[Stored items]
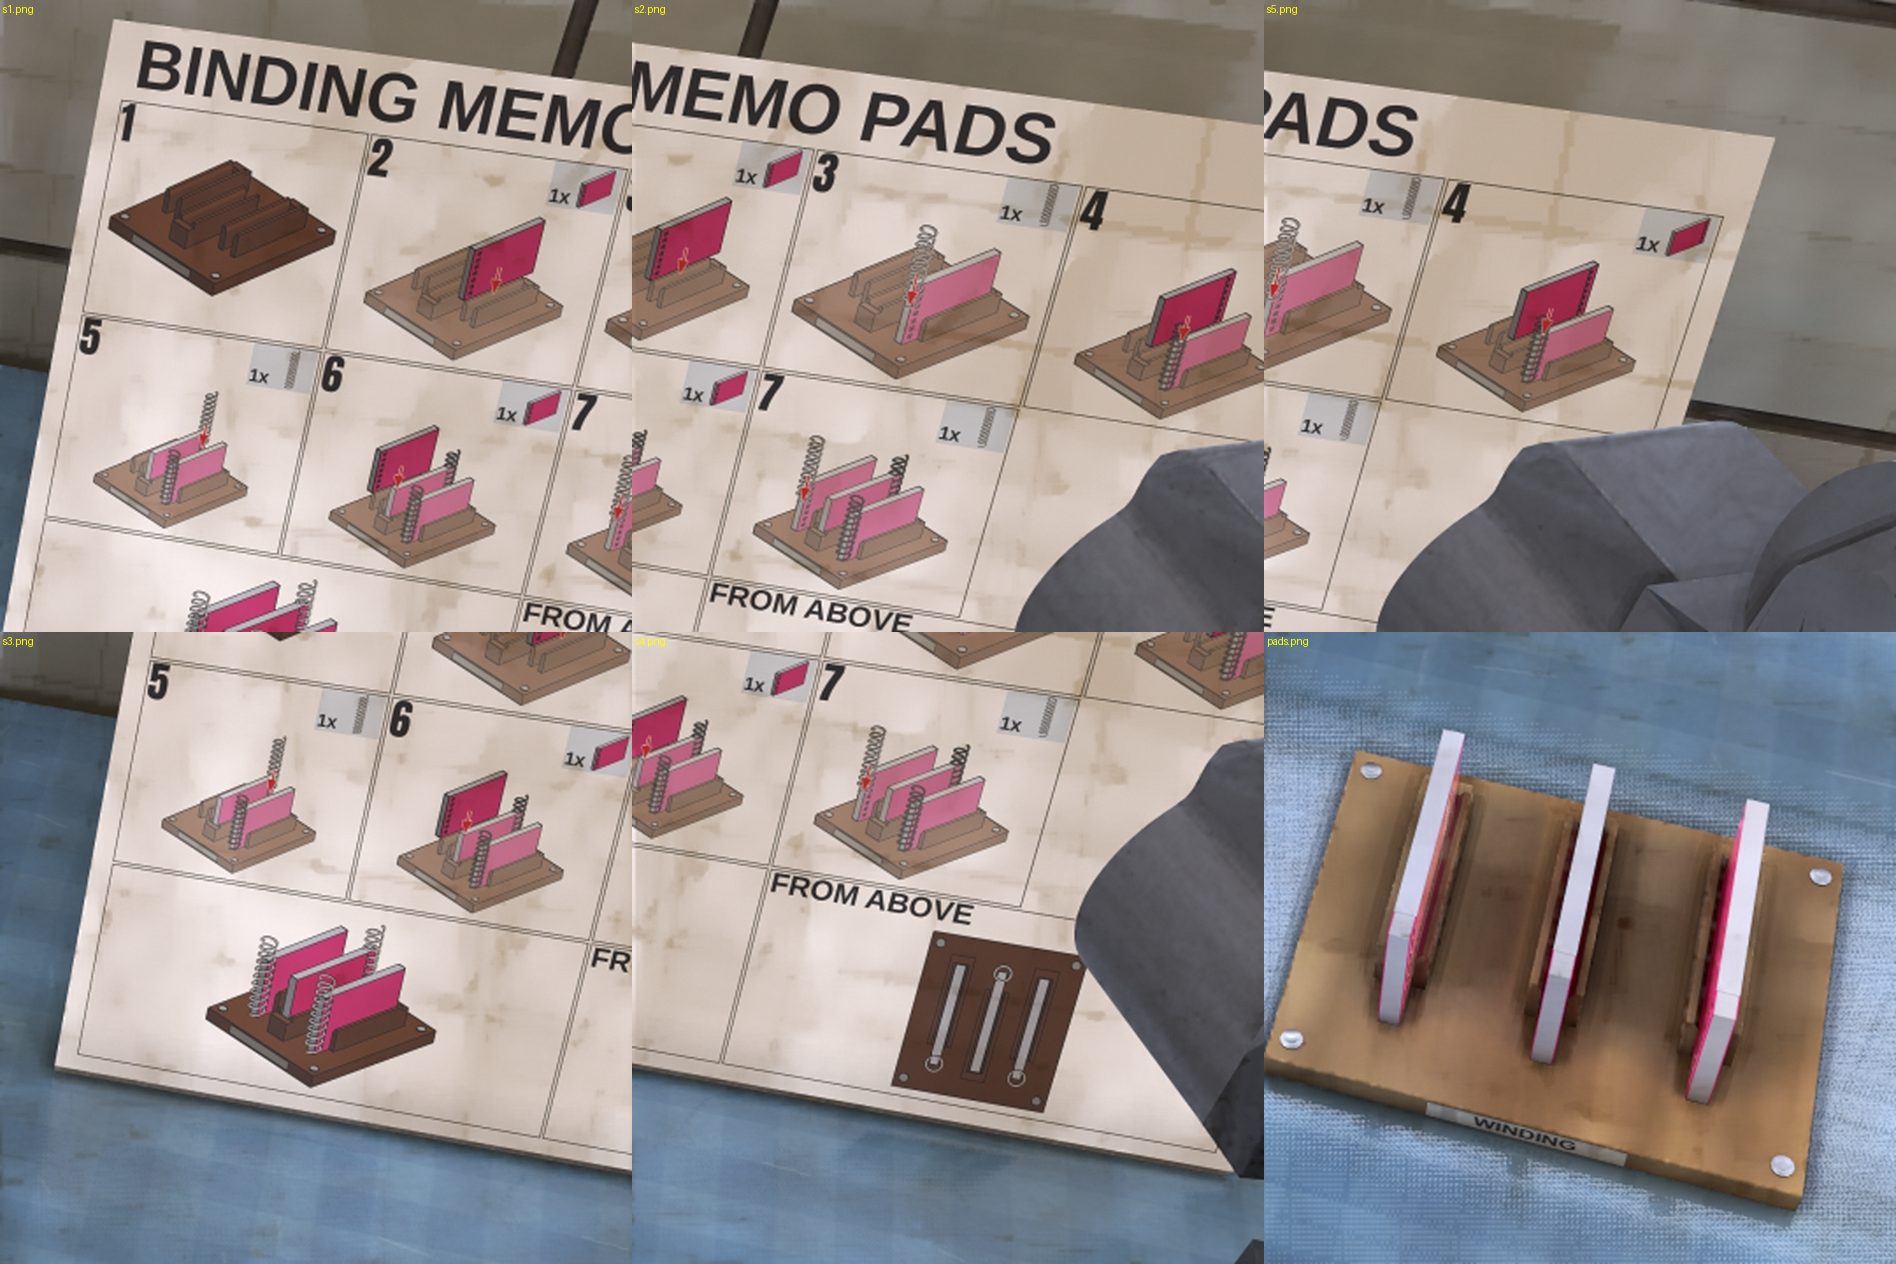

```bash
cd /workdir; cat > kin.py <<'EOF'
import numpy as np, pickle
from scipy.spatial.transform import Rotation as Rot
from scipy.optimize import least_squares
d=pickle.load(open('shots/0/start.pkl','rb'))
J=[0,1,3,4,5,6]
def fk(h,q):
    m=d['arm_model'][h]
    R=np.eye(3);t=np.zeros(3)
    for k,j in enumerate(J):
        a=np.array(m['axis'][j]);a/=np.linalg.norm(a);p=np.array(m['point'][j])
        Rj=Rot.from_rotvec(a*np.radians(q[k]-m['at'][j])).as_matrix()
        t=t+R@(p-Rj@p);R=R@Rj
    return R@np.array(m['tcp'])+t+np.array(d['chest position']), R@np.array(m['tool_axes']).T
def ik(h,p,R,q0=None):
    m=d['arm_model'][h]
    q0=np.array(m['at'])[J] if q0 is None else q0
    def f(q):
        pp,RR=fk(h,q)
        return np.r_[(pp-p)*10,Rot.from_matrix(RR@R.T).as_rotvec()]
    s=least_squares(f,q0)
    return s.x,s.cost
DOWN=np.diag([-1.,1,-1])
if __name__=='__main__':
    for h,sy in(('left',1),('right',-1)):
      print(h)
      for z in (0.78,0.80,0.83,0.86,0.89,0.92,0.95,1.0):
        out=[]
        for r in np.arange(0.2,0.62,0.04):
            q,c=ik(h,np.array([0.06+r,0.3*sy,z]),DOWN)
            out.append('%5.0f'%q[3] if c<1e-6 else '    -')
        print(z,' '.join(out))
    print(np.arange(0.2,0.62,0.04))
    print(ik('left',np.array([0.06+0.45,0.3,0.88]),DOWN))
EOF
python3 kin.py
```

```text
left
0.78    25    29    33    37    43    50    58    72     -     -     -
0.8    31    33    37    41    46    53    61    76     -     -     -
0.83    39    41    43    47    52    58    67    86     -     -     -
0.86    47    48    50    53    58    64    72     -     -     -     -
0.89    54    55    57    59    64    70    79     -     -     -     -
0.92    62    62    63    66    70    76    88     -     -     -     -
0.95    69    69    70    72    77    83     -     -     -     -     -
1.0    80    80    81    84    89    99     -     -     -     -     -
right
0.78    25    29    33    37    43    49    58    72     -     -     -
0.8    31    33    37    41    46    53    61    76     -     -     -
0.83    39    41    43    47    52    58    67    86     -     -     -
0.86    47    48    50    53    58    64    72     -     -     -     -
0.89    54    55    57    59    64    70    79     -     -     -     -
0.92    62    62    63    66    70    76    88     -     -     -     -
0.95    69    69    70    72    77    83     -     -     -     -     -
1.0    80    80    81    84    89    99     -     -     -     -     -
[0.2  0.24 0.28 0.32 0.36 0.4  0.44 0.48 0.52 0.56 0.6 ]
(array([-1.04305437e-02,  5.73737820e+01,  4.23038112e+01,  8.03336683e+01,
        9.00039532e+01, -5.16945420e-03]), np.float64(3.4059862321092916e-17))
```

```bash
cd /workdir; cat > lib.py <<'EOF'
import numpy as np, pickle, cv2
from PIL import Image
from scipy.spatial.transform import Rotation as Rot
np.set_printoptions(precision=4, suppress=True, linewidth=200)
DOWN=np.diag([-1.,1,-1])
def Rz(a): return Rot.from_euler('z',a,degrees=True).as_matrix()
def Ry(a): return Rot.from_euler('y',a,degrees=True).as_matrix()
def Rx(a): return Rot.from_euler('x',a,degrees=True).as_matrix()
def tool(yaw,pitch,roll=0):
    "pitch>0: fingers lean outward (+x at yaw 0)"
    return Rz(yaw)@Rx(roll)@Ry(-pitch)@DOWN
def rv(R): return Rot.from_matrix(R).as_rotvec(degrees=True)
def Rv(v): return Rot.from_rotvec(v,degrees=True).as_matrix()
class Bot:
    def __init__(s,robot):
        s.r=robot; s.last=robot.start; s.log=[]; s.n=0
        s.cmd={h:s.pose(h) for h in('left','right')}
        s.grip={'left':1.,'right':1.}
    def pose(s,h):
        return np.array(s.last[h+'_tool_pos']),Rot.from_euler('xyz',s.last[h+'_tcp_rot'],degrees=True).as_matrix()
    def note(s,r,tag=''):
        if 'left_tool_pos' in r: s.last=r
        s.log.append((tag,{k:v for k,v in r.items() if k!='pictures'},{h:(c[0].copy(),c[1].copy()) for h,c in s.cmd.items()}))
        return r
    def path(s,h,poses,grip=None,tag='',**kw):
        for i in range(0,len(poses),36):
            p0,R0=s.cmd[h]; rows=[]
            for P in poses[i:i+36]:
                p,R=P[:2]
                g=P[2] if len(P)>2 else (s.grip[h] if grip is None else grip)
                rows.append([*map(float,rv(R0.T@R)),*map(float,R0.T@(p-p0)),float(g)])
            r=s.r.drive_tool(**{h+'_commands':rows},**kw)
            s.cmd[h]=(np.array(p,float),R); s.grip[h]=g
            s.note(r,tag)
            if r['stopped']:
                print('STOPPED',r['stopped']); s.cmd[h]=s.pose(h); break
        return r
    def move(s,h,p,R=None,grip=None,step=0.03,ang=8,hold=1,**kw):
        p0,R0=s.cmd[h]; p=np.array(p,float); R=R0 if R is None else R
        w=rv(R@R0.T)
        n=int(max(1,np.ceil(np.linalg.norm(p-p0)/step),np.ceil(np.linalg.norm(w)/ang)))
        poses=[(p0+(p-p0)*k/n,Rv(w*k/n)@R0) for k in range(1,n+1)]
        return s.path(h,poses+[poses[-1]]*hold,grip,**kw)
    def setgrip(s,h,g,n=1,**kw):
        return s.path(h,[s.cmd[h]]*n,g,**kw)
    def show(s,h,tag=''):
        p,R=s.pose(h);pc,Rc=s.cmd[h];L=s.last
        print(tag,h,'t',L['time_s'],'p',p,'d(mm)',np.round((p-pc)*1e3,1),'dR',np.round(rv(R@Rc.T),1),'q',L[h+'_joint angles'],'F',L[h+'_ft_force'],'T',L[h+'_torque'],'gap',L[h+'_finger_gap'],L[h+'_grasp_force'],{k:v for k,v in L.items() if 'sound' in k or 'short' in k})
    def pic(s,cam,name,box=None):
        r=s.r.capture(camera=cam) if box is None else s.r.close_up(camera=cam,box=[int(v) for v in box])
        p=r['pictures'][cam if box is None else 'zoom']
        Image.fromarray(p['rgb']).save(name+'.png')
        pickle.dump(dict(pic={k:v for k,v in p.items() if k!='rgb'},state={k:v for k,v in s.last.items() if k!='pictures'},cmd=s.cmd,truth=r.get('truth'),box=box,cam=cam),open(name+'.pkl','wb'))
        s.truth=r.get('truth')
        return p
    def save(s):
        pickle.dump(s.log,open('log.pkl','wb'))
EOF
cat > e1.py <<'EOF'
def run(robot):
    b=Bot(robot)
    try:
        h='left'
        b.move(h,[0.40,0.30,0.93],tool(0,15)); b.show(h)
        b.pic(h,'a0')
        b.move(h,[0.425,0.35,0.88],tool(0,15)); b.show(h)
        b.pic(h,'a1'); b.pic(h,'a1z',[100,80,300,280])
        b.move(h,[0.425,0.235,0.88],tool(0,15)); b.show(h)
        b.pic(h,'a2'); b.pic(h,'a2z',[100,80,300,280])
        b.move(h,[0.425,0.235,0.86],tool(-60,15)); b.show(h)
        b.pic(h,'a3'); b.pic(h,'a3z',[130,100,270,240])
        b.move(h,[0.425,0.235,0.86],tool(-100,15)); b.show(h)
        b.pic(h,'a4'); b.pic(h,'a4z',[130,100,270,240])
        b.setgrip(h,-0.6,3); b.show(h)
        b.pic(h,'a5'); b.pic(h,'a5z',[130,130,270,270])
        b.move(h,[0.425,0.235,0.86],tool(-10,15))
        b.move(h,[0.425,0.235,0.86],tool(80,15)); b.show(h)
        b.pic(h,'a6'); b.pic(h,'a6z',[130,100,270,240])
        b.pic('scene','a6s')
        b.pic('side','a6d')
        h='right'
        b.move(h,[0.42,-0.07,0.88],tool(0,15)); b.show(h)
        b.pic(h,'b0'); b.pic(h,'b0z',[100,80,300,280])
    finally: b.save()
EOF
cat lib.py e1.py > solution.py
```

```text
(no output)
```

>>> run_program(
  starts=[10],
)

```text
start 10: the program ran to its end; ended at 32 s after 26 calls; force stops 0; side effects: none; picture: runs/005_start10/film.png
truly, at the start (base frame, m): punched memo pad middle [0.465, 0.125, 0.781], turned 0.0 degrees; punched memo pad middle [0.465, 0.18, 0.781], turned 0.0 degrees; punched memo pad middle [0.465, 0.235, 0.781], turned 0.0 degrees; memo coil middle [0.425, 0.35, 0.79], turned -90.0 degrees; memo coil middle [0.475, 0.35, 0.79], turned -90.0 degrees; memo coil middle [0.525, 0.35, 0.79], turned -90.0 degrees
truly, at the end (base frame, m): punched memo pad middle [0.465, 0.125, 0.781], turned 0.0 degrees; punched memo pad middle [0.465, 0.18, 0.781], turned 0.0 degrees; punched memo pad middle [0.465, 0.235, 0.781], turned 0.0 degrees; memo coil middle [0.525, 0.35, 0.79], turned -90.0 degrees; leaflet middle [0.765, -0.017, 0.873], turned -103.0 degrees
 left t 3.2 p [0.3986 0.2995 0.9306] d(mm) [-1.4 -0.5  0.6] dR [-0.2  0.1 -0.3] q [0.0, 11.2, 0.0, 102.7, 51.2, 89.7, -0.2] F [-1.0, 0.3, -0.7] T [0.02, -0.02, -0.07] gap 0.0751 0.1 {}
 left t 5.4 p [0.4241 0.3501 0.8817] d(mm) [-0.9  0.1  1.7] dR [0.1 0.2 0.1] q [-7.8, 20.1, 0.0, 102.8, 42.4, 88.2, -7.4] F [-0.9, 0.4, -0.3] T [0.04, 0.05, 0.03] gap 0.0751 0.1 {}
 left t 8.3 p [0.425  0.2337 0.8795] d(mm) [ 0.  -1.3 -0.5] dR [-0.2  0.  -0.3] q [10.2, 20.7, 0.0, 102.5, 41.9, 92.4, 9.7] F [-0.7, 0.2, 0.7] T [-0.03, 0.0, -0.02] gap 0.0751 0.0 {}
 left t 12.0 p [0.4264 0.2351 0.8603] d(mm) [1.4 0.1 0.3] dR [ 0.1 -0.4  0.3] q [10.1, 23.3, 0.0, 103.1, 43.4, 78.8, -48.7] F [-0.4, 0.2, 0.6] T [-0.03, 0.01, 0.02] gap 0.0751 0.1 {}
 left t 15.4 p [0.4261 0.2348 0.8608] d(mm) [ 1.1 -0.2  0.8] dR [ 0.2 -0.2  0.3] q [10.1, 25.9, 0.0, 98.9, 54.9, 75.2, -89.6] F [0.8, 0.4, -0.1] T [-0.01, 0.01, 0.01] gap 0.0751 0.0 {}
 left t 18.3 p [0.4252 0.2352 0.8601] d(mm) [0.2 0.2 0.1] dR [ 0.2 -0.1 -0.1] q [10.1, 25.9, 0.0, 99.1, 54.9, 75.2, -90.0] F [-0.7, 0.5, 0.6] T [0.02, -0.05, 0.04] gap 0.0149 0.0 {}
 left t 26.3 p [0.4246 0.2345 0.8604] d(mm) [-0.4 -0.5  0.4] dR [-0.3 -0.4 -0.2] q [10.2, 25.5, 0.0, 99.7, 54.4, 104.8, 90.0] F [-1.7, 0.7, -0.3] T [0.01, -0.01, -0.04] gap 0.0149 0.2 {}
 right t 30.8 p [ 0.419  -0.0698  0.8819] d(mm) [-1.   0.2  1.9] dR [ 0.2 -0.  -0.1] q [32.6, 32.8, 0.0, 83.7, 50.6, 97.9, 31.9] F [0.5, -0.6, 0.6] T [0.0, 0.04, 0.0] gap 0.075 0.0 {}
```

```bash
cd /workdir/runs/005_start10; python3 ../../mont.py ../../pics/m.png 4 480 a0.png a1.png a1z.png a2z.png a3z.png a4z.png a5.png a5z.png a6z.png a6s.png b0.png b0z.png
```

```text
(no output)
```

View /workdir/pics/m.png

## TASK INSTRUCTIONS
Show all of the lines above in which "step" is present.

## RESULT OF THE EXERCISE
    def move(s,h,p,R=None,grip=None,step=0.03,ang=8,hold=1,**kw):
        n=int(max(1,np.ceil(np.linalg.norm(p-p0)/step),np.ceil(np.linalg.norm(w)/ang)))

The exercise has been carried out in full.